Ketika anak memiliki masalah atau menghadapi sebuah kegagalan dalam melakukan sesuatu, orang tua sering kali tanpa sadar justru mengeluarkan kata-kata yang justru menambah tekanan pada anak seperti “Makanya, lain kali belajarnya harus lebih sungguh-sungguh agar hasil ujiannya bisa lebih bagus.” Sebenarnya dibalik tindakan ini, orang tua berusaha untuk menanamkan bahwa di balik sebuah kegagalan atau masalah, terdapat banyak hal dan hikmah yang dapat dipelajari oleh anak. Penting untuk orang tua juga memberikan pemahaman kepada anak bahwa masalah dan kegagalan tidak selamanya buruk. Kegagalan dan masalah hadir agar kedepannya kita dapat menjadi lebih baik lagi.
Juga ketika anak mengalami masalah dan kegagalan, penting untuk orang tua tidak ikut panik. Cobalah mengamati bagaimana anak menghadapi masalah dan kegagalannya, dan biarkan anak mencoba mencari solusi secara mandiri terlebih dahulu walaupun anak tidak bisa mengatasi masalahnya dengan sempurna, sebelum orang tua terjun menolong anak.
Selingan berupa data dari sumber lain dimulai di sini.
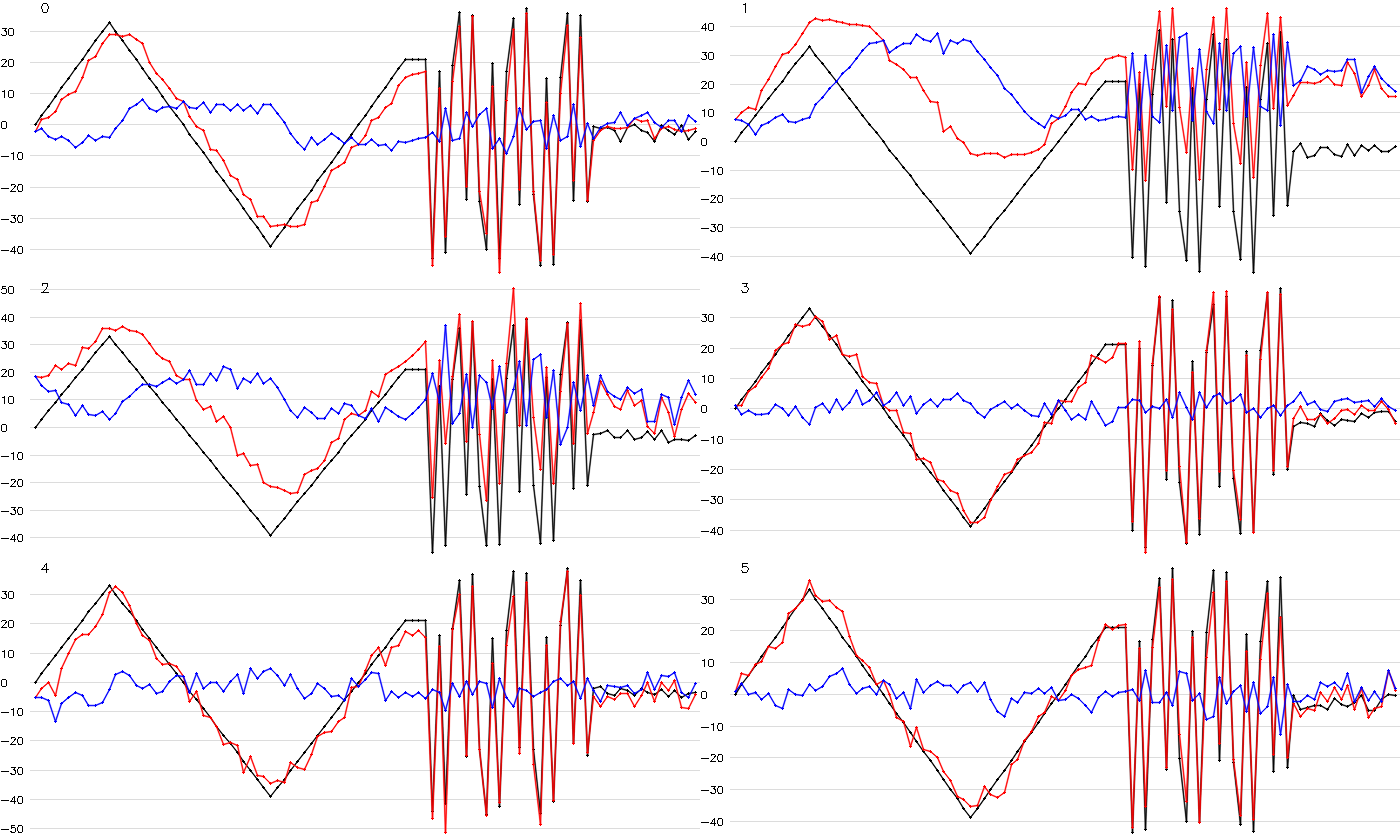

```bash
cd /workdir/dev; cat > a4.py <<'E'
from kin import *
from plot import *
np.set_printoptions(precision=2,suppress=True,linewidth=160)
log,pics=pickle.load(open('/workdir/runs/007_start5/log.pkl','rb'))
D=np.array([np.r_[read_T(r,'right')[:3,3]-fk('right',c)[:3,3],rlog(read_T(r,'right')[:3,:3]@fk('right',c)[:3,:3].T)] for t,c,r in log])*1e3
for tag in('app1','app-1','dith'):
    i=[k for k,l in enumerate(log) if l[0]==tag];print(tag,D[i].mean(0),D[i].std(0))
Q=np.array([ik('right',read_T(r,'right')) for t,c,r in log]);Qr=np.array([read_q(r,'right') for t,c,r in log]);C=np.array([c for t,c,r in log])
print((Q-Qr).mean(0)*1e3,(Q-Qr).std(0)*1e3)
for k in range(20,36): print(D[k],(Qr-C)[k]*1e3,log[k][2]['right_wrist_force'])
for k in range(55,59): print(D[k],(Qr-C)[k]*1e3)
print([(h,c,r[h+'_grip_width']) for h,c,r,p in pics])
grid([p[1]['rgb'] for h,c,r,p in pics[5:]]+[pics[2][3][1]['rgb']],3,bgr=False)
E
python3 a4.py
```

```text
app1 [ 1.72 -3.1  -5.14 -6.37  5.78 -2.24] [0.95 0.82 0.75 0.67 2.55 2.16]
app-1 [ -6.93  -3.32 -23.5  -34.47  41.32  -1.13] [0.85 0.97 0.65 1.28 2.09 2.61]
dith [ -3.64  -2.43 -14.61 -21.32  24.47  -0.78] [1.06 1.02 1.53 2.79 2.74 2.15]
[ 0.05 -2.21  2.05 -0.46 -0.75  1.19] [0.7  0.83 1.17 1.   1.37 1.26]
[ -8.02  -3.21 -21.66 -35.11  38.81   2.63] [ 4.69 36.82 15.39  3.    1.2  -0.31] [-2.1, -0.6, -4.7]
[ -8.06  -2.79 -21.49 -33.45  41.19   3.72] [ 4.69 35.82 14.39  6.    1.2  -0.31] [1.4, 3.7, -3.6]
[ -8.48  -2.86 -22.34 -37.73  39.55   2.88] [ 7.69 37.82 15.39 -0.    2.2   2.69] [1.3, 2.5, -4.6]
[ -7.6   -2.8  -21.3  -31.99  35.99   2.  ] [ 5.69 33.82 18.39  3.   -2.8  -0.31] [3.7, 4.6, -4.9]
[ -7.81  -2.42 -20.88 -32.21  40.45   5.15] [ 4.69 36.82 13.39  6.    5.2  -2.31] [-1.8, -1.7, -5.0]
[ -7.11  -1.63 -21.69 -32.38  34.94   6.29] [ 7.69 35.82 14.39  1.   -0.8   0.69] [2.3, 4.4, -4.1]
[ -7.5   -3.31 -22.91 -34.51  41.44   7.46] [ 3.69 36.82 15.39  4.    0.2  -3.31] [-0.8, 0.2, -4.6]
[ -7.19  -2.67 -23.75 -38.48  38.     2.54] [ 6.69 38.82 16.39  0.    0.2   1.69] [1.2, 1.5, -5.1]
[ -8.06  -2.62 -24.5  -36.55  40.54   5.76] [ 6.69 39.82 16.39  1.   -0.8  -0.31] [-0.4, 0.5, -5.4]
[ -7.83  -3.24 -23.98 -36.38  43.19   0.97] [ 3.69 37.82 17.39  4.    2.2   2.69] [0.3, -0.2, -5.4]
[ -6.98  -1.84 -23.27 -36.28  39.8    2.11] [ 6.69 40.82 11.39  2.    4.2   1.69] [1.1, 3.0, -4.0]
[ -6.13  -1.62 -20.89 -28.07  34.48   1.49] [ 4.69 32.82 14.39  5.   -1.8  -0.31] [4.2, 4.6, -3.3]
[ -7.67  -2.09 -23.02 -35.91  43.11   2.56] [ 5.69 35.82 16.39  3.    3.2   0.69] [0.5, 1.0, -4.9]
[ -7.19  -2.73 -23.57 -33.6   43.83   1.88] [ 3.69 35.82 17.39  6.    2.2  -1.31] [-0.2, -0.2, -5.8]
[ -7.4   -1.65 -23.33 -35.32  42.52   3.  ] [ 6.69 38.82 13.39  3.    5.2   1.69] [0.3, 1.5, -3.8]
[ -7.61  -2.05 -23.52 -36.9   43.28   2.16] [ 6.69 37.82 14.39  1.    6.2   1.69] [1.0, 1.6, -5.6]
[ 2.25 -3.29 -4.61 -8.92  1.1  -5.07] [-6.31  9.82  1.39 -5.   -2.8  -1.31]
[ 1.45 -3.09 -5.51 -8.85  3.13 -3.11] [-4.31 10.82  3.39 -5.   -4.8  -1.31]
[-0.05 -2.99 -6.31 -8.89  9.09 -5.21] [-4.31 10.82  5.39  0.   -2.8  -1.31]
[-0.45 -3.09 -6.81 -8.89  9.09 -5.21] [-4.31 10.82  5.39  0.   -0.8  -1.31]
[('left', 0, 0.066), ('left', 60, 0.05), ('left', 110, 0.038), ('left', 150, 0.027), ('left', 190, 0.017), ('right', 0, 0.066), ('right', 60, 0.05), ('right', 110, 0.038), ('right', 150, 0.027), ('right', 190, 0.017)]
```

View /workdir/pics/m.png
- Delegasikan tugas kepada anak.
Ketika orang tua mempercayakan anak untuk mengerjakan sesuatu, hal ini dapat memupuk kepercayaan diri pada anak, sehingga anak merasa dapat melakukan sesuatu dengan mandiri dan dipercaya oleh orang tua untuk melakukan yang terbaik. Orang tua dapat mencoba hal-hal sederhana misalnya menugaskan anak untuk mencuci piring, gelas dan alat makan plastik yang tidak berbahaya bagi anak.
- Mau mendengarkan anak dan memberikan kepercayaan.
Orang tua dapat mencoba untuk menanyakan kepada anak apa yang anak ingin lakukan dan apa yang dia mau. Ketika keinginan anak tidak sejalan dengan orang tua, jangan langsung melarang anak. Tetapi biasakan diri untuk menanyakan alasan pilihan anak agar anak merasa pendapatnya juga berharga di mata orang tua. Setelah itu memberikan pro dan kontra dari pilihan tersebut. Proses ini akan membiasakan anak untuk selalu mempertimbangkan dengan baik sebelum membuat suatu keputusan. Kemampuan ini akan sangat membantu anak kedepannya saat beranjak dewasa.
Apabila orang tua membutuhkan input lebih jauh untuk mengembangkan dan menghadapi anak tanpa bersikap over parenting, dapat mempertimbangkan untuk menggunakan jasa psikolog dan konselor yang berpengalaman.